Thanks for all your comments on Monday's entry. Much appreciated. It's always good to know you're not the only one on the boat. I even enjoyed the entry made by a grammatically-challenged Anonymous Coward, which included this JavaScript code:

<script>alert("I think Lotus Domino sucks, why? Lazy Lotus Developers write bad code, I'd be careful about letting people submit data to your site, could be used to own your visitors!!! peace ")</script>

The obvious effect being that everybody who opens the page gets this message in their face. Luckily it was only there for about 5 minutes and didn't do much "damage". The fact that it actually worked surprised me though, as I was pretty sure I'd prevented this in my none-lazy code. After I took another look at the code I found that the following line, which should be in the Input Translation event, was actually in the HTML Attributes of the fields concerned:

@ReplaceSubstring(@ThisValue;"<":">";"&lt;":"&gt;")

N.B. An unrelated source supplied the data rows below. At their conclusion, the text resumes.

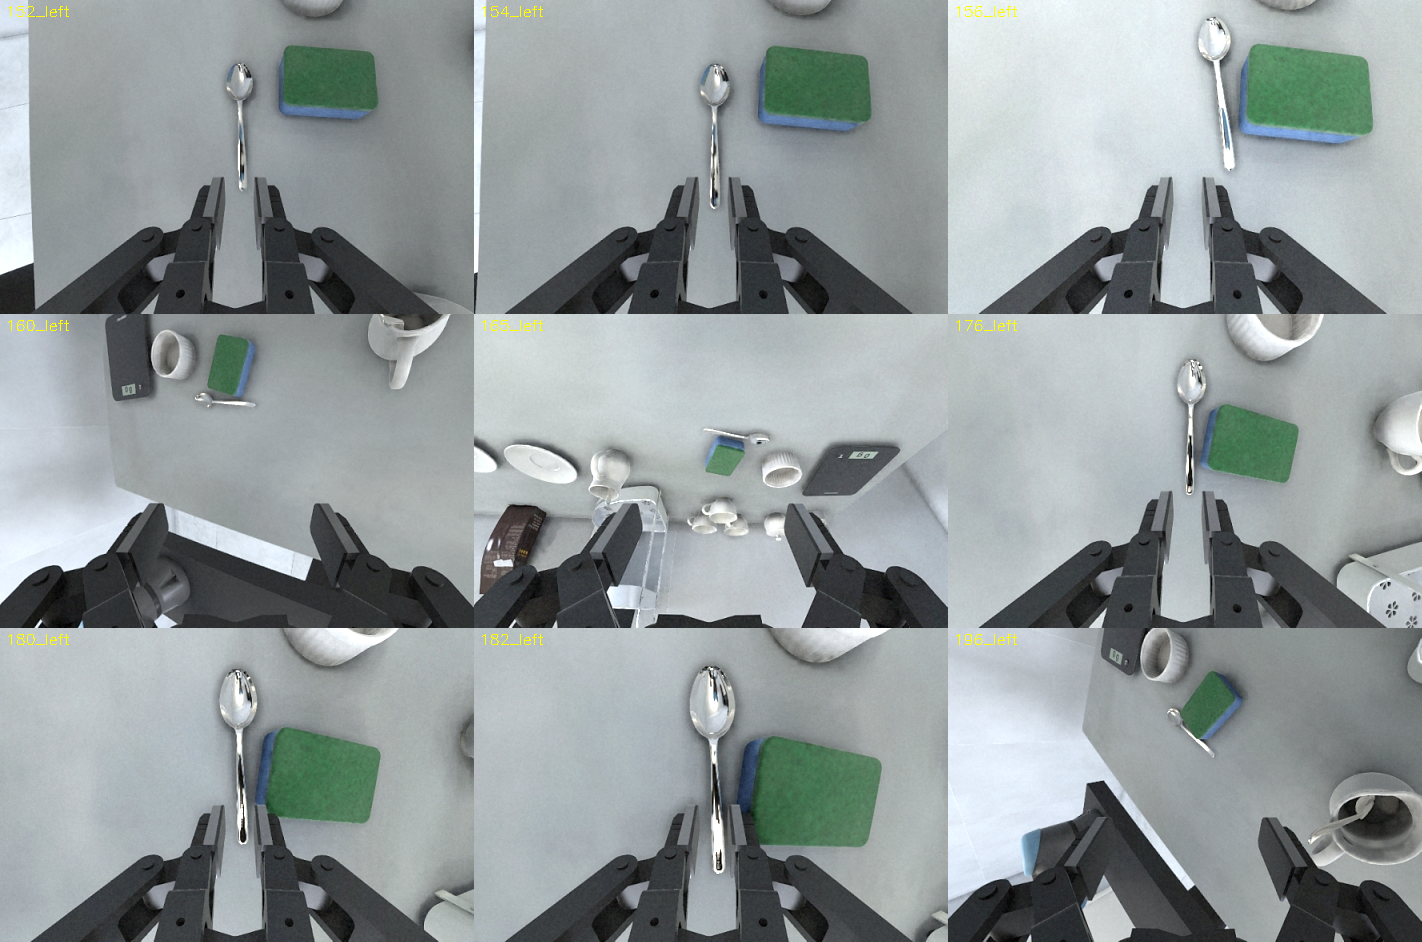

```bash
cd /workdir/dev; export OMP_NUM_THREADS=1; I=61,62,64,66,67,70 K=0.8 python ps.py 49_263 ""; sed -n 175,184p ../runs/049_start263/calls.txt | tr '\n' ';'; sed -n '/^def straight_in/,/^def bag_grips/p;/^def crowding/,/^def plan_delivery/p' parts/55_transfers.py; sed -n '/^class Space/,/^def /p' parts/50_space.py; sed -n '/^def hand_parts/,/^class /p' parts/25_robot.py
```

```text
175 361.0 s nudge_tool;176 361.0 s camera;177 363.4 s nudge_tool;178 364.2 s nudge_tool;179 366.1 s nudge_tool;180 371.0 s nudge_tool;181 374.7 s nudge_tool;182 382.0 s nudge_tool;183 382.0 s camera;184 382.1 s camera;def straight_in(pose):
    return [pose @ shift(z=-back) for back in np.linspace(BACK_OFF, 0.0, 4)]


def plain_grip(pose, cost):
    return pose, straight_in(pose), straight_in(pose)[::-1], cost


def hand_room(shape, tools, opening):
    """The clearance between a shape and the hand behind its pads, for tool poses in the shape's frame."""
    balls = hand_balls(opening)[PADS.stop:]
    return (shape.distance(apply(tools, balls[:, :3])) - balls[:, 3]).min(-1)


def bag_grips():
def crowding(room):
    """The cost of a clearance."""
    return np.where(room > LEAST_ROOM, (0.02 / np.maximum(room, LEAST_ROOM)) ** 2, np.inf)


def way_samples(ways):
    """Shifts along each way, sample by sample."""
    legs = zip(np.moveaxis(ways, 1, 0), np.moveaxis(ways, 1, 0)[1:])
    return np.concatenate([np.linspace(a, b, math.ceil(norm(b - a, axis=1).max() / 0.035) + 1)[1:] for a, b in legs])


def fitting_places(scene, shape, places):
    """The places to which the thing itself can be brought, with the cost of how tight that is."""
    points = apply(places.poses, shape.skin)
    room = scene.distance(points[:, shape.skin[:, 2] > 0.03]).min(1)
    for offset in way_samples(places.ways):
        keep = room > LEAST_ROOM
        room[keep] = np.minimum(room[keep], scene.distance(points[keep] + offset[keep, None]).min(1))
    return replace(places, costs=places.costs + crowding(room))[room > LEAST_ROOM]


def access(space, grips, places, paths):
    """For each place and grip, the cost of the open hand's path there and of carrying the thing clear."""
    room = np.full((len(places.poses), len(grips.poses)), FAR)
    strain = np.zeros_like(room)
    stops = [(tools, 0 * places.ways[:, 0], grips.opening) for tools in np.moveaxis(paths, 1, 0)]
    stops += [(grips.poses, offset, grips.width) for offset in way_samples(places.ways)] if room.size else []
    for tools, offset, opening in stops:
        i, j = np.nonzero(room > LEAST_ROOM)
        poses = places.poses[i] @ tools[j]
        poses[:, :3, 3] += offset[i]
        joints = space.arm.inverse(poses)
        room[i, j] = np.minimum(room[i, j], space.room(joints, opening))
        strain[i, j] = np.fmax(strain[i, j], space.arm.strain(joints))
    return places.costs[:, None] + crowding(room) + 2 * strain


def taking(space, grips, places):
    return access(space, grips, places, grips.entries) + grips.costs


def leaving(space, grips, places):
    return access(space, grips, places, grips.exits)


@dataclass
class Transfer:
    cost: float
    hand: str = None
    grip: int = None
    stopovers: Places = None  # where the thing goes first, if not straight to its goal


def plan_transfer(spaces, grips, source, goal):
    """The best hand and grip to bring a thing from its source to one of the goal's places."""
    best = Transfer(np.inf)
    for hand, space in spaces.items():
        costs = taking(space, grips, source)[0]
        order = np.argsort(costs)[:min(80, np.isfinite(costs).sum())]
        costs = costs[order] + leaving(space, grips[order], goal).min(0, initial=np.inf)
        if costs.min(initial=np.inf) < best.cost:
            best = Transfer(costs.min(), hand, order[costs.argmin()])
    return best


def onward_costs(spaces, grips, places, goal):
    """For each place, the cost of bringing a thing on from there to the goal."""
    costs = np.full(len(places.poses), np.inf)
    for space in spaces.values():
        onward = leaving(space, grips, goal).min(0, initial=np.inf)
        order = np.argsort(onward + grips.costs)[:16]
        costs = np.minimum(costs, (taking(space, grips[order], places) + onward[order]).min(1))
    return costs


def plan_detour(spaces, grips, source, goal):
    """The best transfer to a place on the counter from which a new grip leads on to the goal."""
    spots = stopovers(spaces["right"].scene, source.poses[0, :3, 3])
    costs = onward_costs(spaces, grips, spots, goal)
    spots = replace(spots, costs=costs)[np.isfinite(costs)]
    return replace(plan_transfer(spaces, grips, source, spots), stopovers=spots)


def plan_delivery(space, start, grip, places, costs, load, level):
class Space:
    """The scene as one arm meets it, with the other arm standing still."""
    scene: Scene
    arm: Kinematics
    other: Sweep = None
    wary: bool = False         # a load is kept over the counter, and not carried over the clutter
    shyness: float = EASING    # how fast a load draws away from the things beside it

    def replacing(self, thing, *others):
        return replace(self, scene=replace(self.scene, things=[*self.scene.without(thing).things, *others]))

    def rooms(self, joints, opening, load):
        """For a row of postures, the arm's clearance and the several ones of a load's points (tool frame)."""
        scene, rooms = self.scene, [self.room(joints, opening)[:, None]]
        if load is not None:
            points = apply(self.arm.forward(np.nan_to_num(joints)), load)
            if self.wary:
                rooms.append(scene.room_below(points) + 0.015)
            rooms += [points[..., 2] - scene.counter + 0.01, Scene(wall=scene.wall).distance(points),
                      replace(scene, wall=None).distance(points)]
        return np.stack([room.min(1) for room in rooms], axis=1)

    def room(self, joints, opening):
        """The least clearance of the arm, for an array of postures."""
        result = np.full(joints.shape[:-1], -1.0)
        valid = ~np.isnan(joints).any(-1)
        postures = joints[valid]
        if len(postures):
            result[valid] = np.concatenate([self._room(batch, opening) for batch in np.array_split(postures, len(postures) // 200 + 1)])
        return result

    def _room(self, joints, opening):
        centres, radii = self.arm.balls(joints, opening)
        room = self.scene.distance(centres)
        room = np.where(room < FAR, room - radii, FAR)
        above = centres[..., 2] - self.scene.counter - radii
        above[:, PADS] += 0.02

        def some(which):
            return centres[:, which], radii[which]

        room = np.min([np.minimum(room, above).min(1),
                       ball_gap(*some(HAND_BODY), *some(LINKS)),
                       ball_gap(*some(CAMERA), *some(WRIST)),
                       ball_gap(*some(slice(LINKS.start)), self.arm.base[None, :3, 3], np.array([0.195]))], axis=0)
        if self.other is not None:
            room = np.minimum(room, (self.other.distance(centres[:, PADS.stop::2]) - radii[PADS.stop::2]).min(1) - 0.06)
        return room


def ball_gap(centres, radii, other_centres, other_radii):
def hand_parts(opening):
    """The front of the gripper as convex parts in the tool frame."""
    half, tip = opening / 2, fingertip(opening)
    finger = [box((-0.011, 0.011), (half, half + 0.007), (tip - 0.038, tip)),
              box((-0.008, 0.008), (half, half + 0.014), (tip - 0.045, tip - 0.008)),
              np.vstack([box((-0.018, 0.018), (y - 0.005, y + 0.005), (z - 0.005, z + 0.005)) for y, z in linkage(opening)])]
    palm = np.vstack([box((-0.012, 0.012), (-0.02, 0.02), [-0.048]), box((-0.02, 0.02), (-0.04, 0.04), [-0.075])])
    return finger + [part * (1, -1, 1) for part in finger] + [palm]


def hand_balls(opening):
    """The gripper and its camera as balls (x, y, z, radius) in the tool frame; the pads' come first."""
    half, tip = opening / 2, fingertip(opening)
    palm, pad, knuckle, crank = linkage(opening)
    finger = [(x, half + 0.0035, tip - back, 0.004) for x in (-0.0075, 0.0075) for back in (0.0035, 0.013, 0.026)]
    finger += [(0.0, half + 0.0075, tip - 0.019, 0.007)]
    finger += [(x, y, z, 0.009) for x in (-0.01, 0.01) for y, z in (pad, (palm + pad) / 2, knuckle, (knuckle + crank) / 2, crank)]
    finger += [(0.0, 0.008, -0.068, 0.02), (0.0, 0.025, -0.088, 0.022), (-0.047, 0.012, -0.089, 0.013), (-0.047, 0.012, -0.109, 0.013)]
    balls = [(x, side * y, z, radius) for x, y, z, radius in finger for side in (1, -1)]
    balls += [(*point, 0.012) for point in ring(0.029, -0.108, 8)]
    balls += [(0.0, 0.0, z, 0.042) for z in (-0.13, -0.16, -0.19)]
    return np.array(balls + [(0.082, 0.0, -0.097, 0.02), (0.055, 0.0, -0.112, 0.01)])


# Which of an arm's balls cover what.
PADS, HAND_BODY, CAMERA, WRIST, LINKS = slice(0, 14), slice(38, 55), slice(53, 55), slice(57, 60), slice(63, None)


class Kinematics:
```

How on earth it got in there I have no idea. I distinctly remember testing the code and have not touched it since, assured as I was that the site was safe from these attacks. I love the irony of it all.

For the record I don't really think Domino sucks anyway. I think it's a great product. It's just that it's very annoying sometimes. And, yes, I know all products have bugs, annoyances and gotchas. It's just that I use Domino primarily and so that why I sound-off about it so much. If I were a .Net developer I would probably bemoan that just as much. Whichever way, it's simply free speech, to which I have the right like everybody else. Please don't feel it gives you the right to hack my site. No matter how well meaning it is.

Comments

    • avatar
    • Aden
    • Thu 13 Jan 2005 06:08

    Karma is going to creep up on our anonymous visitor, he will see......

    • avatar
    • Phil
    • Thu 13 Jan 2005 08:09

    In no way do I condone hacking your site but it really pi**es me off how users attack Notes/Domino. I work for an IT solutions company which tends to push Microsoft. We use Notes internally but this seems to aggravate a number of our techos who like to constantly bemoan Notes over it's inadequacies when compared with Outlook. I don't know how many times I've quoted the line "Outlook is mail, Notes does mail", but nobody seems to get it.

    I find it even more astounding when clients of ours spend tens of thousands of dollars to switch from a Notes-based mail solution to Exchange, just for the sake of it, and have more admin-related issues but it seems *ok* as they now can use Outlook. Has nobody heard of the Outlook connector?

    Domino is far, far easier to maintain from a mail perspective than Exchange, and has far less problems but people seem to be blinded by the "Outlook is best" mantra.

    I realise this is a little off topic here, but as a Notes "consultant" covering ALL aspects of Notes/Domino, it does get very frustrating.

    • avatar
    • Lance
    • Thu 13 Jan 2005 09:00

    Phil, you are so right. Our techies pushed Exchange until we said 'ok, but you'll have to admin it'. They backed off rather quickly after that. Once in a while we have a user that asks 'why don't we use outlook', and we ask if they would rather have the bells and whistles or be able to access their email all the time.

    Plus, we decided early on that POP mail was not secure enough for business use. Does the Outlook connector use POP or IMAP ?

    The great think for us, is that we have built some mission critical apps that would take a lot of work to replace so it would be harder to switch to something else.

    Plus everyone still remembers the huge virus outage a couple of years ago at companies that use exchange, everyone in our city was down (city, university, manufacturing company) except us...

    • avatar
    • Phil
    • Thu 13 Jan 2005 09:10

    Lance, the Domino connector (ie not the MS one, as I have no idea what that uses) uses the Notes protocol.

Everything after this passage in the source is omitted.